I am stuck on the following problem which one of my friends gave me:
Solve : $\,8^x=6x$.
MY ATTEMPTS:
We see that $$8^x=6x \implies 2^{3x}=6x.$$ Now I am not sure how to proceed further. Taking logarithm on both sides of the equation does not help much. Clearly, $x=\frac 1 3$ satisfies the given equation but I am not sure how to get it.
Can someone help? Thanks and regards to all.
$\endgroup$ 24 Answers
$\begingroup$For simplicity let $3x=u$ so you are really looking at $2^u = 2u$. One is exponential, the other is linear and given the nature of their derivatives, they intersect at most twice. In this case, they intersect twice: at $u=1$ and $u=2$. These are the only solutions. So for your original question that means $x = 1/3$ or $x=2/3$.
$\endgroup$ 1 $\begingroup$In general, problems like this do not have closed-form solutions. Taking the logarithm of this equation; you get:
$$ x\log 8 = \log x + \log 6 $$
Generalize this to
$$ ax + b\log x + c = 0 $$
If this had a solution algebraic in $a, b, c: x = A(a, b, c)$, then
$$ \begin{align} aA + b\log A + c &= 0 \\ \log A &= -\frac{a}{b}A -\frac{c}{b} = B(a, b, c)\\ A(a, b, c) &= e^{B(a, b, c)} \end{align} $$
where both $A$ and $B$ are non-constant and algebraic in $a, b, c$. That is impossible.
I originally said that $\log x$ would be algebraic, and that isn't quite right.
This problem was devised for effect. We'll look backward here by seeing what happens if you substitute $y=3x$.
$$ \begin{align} 8^x &= 6x \\ 2^{3x} &=2 \cdot 3x\\ 2^y &= 2y \end{align} $$
Now, we consider the coincidence that $2^2 = 2\cdot2$ and $2^1 = 2\cdot 1$. So, $y=2$ and $y=1$ are solutions, and so $x=\frac23$ and $x=\frac13$ are solutions. But for general constants, you can't hope to guess at a solution. You will be in the realm of numerical approximation.
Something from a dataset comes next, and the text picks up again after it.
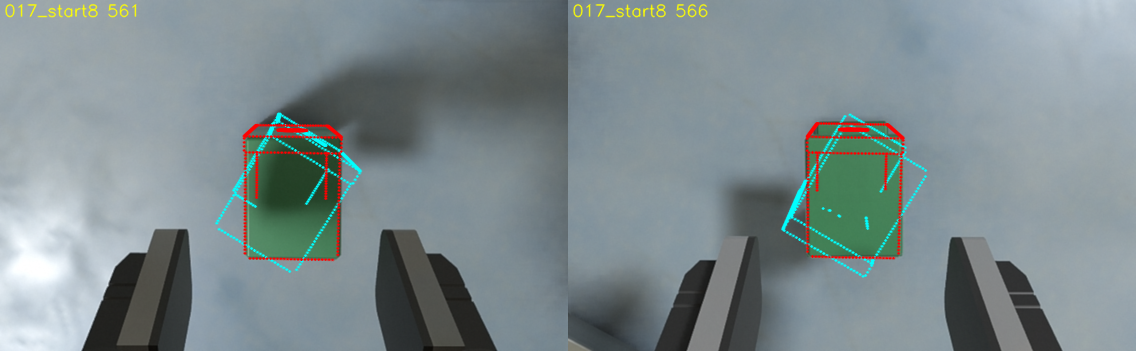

Not understanding how to solve this problem is not a sign of a lack of skill. The problem is too contrived.
$\endgroup$ 3 $\begingroup$Hint: How many different roots can this equation have?
$\endgroup$ 3 $\begingroup$$8^x=6x\implies e^{x\log 8}=6x\implies -xe^{-x\log8}\log8=-\dfrac{\log8}6$
Recall the Lambert W-function is defined as the inverse of $ze^z$ in $\Bbb C$, so if we let $t=-x\log8$, then $te^t=-\dfrac{\log8}6\implies t=W(-\dfrac{\log8}6)$
Hence, $x=-\dfrac{W(\dfrac{\log8}6)}{\log8}$.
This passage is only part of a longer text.